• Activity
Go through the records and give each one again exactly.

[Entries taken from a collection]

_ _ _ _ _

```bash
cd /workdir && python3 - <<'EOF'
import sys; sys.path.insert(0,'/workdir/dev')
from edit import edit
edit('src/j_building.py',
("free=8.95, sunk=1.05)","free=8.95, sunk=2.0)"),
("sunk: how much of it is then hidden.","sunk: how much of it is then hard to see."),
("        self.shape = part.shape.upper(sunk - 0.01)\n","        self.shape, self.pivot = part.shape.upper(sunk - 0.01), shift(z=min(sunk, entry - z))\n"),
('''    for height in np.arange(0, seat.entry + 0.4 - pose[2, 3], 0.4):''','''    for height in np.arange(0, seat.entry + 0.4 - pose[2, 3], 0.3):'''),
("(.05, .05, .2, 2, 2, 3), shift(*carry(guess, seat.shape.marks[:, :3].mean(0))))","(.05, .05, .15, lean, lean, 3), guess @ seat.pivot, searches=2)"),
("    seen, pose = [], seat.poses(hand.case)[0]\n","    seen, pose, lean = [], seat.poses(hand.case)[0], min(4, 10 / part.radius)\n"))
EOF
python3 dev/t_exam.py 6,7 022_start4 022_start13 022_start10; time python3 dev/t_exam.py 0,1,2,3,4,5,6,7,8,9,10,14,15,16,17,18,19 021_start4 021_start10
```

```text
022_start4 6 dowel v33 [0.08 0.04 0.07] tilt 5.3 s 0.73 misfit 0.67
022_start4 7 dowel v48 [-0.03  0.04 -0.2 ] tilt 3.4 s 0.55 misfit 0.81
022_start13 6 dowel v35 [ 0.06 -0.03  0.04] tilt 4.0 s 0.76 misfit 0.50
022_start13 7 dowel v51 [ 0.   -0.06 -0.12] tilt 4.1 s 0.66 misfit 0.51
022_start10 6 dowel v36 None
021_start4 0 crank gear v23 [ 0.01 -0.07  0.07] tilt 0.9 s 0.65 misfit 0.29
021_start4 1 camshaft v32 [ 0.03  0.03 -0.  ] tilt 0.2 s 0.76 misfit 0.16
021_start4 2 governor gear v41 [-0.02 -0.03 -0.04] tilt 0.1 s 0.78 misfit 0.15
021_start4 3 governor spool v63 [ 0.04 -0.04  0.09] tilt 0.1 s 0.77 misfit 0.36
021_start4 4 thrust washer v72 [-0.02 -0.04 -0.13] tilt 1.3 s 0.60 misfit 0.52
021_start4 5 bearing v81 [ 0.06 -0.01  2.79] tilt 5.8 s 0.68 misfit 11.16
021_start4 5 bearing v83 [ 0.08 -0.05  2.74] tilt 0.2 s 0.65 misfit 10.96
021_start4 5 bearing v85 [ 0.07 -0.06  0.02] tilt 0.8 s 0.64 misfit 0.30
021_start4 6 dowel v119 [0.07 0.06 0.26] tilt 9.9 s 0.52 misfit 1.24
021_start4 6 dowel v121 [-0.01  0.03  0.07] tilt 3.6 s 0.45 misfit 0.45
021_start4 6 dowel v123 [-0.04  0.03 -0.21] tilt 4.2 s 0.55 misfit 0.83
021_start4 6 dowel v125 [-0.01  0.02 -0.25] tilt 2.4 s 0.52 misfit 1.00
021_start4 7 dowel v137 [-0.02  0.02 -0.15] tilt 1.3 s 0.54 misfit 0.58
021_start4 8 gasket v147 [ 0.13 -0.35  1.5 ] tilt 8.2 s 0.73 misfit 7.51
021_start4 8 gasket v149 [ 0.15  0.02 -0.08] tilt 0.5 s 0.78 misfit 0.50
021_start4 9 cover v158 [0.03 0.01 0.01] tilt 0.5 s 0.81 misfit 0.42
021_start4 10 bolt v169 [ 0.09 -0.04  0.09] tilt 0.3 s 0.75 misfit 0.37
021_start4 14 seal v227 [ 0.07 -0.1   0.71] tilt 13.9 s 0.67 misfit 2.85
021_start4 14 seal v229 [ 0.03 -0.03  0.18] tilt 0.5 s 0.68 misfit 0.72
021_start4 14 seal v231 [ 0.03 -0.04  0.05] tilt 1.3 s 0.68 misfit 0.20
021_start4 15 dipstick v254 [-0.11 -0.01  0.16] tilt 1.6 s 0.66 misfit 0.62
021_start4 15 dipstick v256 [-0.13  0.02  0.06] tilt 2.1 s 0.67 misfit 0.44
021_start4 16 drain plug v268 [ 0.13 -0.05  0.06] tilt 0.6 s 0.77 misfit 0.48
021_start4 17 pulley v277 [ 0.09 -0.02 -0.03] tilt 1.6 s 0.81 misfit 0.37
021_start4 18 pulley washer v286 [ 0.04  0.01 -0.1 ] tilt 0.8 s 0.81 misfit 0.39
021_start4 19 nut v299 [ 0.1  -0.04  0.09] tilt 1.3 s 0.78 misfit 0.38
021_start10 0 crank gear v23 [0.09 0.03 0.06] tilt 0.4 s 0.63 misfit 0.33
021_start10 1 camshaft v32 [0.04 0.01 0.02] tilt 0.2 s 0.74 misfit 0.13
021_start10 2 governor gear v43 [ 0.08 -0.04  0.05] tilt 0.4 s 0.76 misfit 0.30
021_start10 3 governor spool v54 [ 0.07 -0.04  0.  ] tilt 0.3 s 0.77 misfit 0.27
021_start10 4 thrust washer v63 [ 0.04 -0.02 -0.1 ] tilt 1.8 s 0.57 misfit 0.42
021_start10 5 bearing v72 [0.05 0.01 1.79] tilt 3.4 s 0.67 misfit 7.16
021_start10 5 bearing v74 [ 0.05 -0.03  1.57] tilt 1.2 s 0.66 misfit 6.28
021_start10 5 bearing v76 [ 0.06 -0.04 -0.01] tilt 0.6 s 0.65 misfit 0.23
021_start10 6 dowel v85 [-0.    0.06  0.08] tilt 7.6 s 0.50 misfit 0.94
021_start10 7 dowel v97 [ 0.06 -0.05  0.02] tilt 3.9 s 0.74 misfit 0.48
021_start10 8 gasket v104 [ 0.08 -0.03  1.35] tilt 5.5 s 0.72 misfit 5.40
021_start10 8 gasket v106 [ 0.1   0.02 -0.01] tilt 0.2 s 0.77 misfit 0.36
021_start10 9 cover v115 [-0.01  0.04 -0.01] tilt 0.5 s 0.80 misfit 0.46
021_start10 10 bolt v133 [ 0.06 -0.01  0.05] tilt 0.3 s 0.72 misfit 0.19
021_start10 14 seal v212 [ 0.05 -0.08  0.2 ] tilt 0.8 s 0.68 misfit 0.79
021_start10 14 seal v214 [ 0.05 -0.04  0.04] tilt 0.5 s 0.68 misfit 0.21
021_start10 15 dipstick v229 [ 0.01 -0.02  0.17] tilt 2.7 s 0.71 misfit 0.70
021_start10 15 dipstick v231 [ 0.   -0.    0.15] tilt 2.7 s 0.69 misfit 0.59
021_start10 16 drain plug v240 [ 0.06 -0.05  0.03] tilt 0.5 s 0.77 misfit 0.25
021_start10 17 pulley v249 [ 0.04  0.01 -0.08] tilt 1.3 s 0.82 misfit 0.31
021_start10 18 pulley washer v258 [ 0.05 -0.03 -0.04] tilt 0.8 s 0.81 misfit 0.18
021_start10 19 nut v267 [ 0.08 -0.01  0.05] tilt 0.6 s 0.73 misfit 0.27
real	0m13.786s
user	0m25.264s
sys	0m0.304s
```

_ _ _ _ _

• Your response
```bash
cd /workdir && python3 - <<'EOF'
import sys; sys.path.insert(0,'/workdir/dev')
from edit import edit
edit('src/j_building.py',
("free=8.95, sunk=1.05)","free=8.95, sunk=2.0)"),
("sunk: how much of it is then hidden.","sunk: how much of it is then hard to see."),
("        self.shape = part.shape.upper(sunk - 0.01)\n","        self.shape, self.pivot = part.shape.upper(sunk - 0.01), shift(z=min(sunk, entry - z))\n"),
('''    for height in np.arange(0, seat.entry + 0.4 - pose[2, 3], 0.4):''','''    for height in np.arange(0, seat.entry + 0.4 - pose[2, 3], 0.3):'''),
("(.05, .05, .2, 2, 2, 3), shift(*carry(guess, seat.shape.marks[:, :3].mean(0))))","(.05, .05, .15, lean, lean, 3), guess @ seat.pivot, searches=2)"),
("    seen, pose = [], seat.poses(hand.case)[0]\n","    seen, pose, lean = [], seat.poses(hand.case)[0], min(4, 10 / part.radius)\n"))
EOF
python3 dev/t_exam.py 6,7 022_start4 022_start13 022_start10; time python3 dev/t_exam.py 0,1,2,3,4,5,6,7,8,9,10,14,15,16,17,18,19 021_start4 021_start10
```

```text
022_start4 6 dowel v33 [0.08 0.04 0.07] tilt 5.3 s 0.73 misfit 0.67
022_start4 7 dowel v48 [-0.03  0.04 -0.2 ] tilt 3.4 s 0.55 misfit 0.81
022_start13 6 dowel v35 [ 0.06 -0.03  0.04] tilt 4.0 s 0.76 misfit 0.50
022_start13 7 dowel v51 [ 0.   -0.06 -0.12] tilt 4.1 s 0.66 misfit 0.51
022_start10 6 dowel v36 None
021_start4 0 crank gear v23 [ 0.01 -0.07  0.07] tilt 0.9 s 0.65 misfit 0.29
021_start4 1 camshaft v32 [ 0.03  0.03 -0.  ] tilt 0.2 s 0.76 misfit 0.16
021_start4 2 governor gear v41 [-0.02 -0.03 -0.04] tilt 0.1 s 0.78 misfit 0.15
021_start4 3 governor spool v63 [ 0.04 -0.04  0.09] tilt 0.1 s 0.77 misfit 0.36
021_start4 4 thrust washer v72 [-0.02 -0.04 -0.13] tilt 1.3 s 0.60 misfit 0.52
021_start4 5 bearing v81 [ 0.06 -0.01  2.79] tilt 5.8 s 0.68 misfit 11.16
021_start4 5 bearing v83 [ 0.08 -0.05  2.74] tilt 0.2 s 0.65 misfit 10.96
021_start4 5 bearing v85 [ 0.07 -0.06  0.02] tilt 0.8 s 0.64 misfit 0.30
021_start4 6 dowel v119 [0.07 0.06 0.26] tilt 9.9 s 0.52 misfit 1.24
021_start4 6 dowel v121 [-0.01  0.03  0.07] tilt 3.6 s 0.45 misfit 0.45
021_start4 6 dowel v123 [-0.04  0.03 -0.21] tilt 4.2 s 0.55 misfit 0.83
021_start4 6 dowel v125 [-0.01  0.02 -0.25] tilt 2.4 s 0.52 misfit 1.00
021_start4 7 dowel v137 [-0.02  0.02 -0.15] tilt 1.3 s 0.54 misfit 0.58
021_start4 8 gasket v147 [ 0.13 -0.35  1.5 ] tilt 8.2 s 0.73 misfit 7.51
021_start4 8 gasket v149 [ 0.15  0.02 -0.08] tilt 0.5 s 0.78 misfit 0.50
021_start4 9 cover v158 [0.03 0.01 0.01] tilt 0.5 s 0.81 misfit 0.42
021_start4 10 bolt v169 [ 0.09 -0.04  0.09] tilt 0.3 s 0.75 misfit 0.37
021_start4 14 seal v227 [ 0.07 -0.1   0.71] tilt 13.9 s 0.67 misfit 2.85
021_start4 14 seal v229 [ 0.03 -0.03  0.18] tilt 0.5 s 0.68 misfit 0.72
021_start4 14 seal v231 [ 0.03 -0.04  0.05] tilt 1.3 s 0.68 misfit 0.20
021_start4 15 dipstick v254 [-0.11 -0.01  0.16] tilt 1.6 s 0.66 misfit 0.62
021_start4 15 dipstick v256 [-0.13  0.02  0.06] tilt 2.1 s 0.67 misfit 0.44
021_start4 16 drain plug v268 [ 0.13 -0.05  0.06] tilt 0.6 s 0.77 misfit 0.48
021_start4 17 pulley v277 [ 0.09 -0.02 -0.03] tilt 1.6 s 0.81 misfit 0.37
021_start4 18 pulley washer v286 [ 0.04  0.01 -0.1 ] tilt 0.8 s 0.81 misfit 0.39
021_start4 19 nut v299 [ 0.1  -0.04  0.09] tilt 1.3 s 0.78 misfit 0.38
021_start10 0 crank gear v23 [0.09 0.03 0.06] tilt 0.4 s 0.63 misfit 0.33
021_start10 1 camshaft v32 [0.04 0.01 0.02] tilt 0.2 s 0.74 misfit 0.13
021_start10 2 governor gear v43 [ 0.08 -0.04  0.05] tilt 0.4 s 0.76 misfit 0.30
021_start10 3 governor spool v54 [ 0.07 -0.04  0.  ] tilt 0.3 s 0.77 misfit 0.27
021_start10 4 thrust washer v63 [ 0.04 -0.02 -0.1 ] tilt 1.8 s 0.57 misfit 0.42
021_start10 5 bearing v72 [0.05 0.01 1.79] tilt 3.4 s 0.67 misfit 7.16
021_start10 5 bearing v74 [ 0.05 -0.03  1.57] tilt 1.2 s 0.66 misfit 6.28
021_start10 5 bearing v76 [ 0.06 -0.04 -0.01] tilt 0.6 s 0.65 misfit 0.23
021_start10 6 dowel v85 [-0.    0.06  0.08] tilt 7.6 s 0.50 misfit 0.94
021_start10 7 dowel v97 [ 0.06 -0.05  0.02] tilt 3.9 s 0.74 misfit 0.48
021_start10 8 gasket v104 [ 0.08 -0.03  1.35] tilt 5.5 s 0.72 misfit 5.40
021_start10 8 gasket v106 [ 0.1   0.02 -0.01] tilt 0.2 s 0.77 misfit 0.36
021_start10 9 cover v115 [-0.01  0.04 -0.01] tilt 0.5 s 0.80 misfit 0.46
021_start10 10 bolt v133 [ 0.06 -0.01  0.05] tilt 0.3 s 0.72 misfit 0.19
021_start10 14 seal v212 [ 0.05 -0.08  0.2 ] tilt 0.8 s 0.68 misfit 0.79
021_start10 14 seal v214 [ 0.05 -0.04  0.04] tilt 0.5 s 0.68 misfit 0.21
021_start10 15 dipstick v229 [ 0.01 -0.02  0.17] tilt 2.7 s 0.71 misfit 0.70
021_start10 15 dipstick v231 [ 0.   -0.    0.15] tilt 2.7 s 0.69 misfit 0.59
021_start10 16 drain plug v240 [ 0.06 -0.05  0.03] tilt 0.5 s 0.77 misfit 0.25
021_start10 17 pulley v249 [ 0.04  0.01 -0.08] tilt 1.3 s 0.82 misfit 0.31
021_start10 18 pulley washer v258 [ 0.05 -0.03 -0.04] tilt 0.8 s 0.81 misfit 0.18
021_start10 19 nut v267 [ 0.08 -0.01  0.05] tilt 0.6 s 0.73 misfit 0.27
real	0m13.786s
user	0m25.264s
sys	0m0.304s
```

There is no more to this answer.